Field Notes from the Edge
✦ Journal Entry — Post-Corporate Reckoning
Written during a stretch of intense internal questioning. This entry holds the weight of everything I feared, everything I was conditioned to believe, and the quiet truth I was beginning to uncover — that survival is not laziness, and peace is not cowardice.
If there are two words that describe how I feel right now, they’re “overwhelmed” and “defeated.”
“Exhausted” is not far behind.
The truth is, I’m still reeling from the realisation that my return to that vocational world — in any form — is officially off the table. It’s not theoretical anymore. There’s no back door. No pivot. No quiet reintegration. That chapter is closed.
And yes, there’s grief.
But what’s catching me off guard is how loud the internal questioning has become.
Am I giving up too easily?
Am I being lazy?
Am I just afraid?
Or — and this is harder to believe — am I actually doing the right thing?
The emotional toll of even imagining going back into that environment is enormous. I feel it in my chest, in my breath, in my focus. Just thinking about those systems — the metrics, the emotional load, the performance loops — and my whole body tenses like it’s bracing for impact.

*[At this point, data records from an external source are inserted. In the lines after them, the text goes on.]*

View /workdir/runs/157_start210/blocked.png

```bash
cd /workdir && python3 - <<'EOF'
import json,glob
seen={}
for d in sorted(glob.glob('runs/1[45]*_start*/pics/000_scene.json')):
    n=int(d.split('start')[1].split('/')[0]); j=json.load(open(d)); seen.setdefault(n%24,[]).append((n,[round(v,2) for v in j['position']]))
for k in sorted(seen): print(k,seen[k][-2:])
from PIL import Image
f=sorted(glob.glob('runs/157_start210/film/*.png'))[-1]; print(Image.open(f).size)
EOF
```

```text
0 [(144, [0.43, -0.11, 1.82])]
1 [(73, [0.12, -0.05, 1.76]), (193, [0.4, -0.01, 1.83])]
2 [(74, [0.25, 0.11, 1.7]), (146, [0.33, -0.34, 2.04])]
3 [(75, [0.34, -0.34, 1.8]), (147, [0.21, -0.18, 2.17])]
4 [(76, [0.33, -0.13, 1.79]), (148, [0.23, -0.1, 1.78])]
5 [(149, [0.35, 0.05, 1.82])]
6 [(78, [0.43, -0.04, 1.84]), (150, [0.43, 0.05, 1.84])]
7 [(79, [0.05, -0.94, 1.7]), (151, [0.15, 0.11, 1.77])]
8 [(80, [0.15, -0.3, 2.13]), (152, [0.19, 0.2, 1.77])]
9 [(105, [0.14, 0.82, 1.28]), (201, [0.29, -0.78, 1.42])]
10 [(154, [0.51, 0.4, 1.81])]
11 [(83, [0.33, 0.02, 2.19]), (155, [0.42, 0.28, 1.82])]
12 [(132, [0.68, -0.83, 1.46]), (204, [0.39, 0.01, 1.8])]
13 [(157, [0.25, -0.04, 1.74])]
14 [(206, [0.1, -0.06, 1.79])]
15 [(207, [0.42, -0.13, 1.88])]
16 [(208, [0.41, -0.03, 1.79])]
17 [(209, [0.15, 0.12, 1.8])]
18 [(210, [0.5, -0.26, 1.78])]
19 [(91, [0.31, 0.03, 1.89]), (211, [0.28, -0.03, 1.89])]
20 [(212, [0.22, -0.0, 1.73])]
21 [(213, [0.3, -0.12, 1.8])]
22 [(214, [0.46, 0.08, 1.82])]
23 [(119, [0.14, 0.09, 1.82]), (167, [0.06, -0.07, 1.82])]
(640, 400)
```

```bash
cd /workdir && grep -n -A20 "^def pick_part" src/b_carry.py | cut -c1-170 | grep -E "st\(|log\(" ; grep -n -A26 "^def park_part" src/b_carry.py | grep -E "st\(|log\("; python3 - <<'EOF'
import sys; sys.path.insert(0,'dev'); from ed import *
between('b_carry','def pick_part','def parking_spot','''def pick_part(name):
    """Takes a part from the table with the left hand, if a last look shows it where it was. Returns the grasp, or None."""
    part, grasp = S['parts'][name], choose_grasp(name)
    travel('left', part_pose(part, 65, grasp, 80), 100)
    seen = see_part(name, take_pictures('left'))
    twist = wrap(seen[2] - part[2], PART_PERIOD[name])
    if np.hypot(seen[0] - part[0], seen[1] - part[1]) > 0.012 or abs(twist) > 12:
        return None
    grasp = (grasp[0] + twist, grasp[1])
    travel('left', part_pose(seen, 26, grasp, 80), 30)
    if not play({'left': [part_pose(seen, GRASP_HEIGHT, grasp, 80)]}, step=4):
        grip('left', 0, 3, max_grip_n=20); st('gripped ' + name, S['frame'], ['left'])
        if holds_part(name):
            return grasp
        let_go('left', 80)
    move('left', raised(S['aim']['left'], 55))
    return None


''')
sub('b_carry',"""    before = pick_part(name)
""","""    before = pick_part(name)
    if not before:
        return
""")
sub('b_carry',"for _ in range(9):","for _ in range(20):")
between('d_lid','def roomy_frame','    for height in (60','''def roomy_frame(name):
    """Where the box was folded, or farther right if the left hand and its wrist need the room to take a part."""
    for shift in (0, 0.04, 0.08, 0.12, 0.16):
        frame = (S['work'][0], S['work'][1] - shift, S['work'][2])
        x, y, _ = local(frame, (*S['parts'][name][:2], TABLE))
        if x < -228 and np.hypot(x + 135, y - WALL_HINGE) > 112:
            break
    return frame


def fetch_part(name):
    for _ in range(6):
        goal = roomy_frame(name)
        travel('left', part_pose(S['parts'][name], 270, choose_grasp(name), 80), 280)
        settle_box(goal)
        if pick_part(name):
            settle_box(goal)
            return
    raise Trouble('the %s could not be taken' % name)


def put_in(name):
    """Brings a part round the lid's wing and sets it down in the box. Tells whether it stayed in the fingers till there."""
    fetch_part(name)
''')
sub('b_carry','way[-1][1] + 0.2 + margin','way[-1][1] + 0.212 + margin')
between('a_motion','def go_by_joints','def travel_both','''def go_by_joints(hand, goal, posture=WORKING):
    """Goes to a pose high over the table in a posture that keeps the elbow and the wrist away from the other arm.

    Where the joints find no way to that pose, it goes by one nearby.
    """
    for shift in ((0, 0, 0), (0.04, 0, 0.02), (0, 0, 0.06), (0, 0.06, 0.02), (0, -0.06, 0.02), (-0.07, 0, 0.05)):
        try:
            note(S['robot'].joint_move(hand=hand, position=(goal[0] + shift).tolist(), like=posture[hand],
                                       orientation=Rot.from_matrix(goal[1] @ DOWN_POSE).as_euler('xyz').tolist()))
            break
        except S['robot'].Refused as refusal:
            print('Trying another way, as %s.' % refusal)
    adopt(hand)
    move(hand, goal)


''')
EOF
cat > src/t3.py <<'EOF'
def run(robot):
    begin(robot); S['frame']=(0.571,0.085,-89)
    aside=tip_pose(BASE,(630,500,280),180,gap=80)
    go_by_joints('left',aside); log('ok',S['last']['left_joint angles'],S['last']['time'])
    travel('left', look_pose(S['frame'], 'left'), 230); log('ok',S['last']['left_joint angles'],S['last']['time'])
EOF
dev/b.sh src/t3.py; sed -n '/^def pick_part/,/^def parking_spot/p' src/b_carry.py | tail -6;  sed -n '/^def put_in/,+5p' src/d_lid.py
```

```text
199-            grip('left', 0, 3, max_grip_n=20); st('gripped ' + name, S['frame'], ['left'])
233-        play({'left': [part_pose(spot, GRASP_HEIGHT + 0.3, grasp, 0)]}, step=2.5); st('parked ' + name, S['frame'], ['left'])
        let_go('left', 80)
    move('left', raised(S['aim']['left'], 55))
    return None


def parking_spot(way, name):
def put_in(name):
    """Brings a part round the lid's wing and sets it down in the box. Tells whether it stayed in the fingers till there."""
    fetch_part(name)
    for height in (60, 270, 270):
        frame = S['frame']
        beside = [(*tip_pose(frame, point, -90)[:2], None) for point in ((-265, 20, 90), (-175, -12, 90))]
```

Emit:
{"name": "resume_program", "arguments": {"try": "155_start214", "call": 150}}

The part that’s hardest to reconcile?
I used to thrive there.
And now, it would crush me.
So I keep circling the core questions:
- Would going back re-traumatise me?
- Is walking away an act of failure — or the first real act of self-protection I’ve ever made?
- Are these the choices of a good man… or someone taking the easy road?
I’ve sat with all of it — and what keeps rising is this:
Returning would not be a comeback. It would be a collapse.
The environment hasn’t changed. The systems haven’t softened. And no amount of nostalgia or loyalty can justify re-entering a space that my nervous system now recognises as unsafe.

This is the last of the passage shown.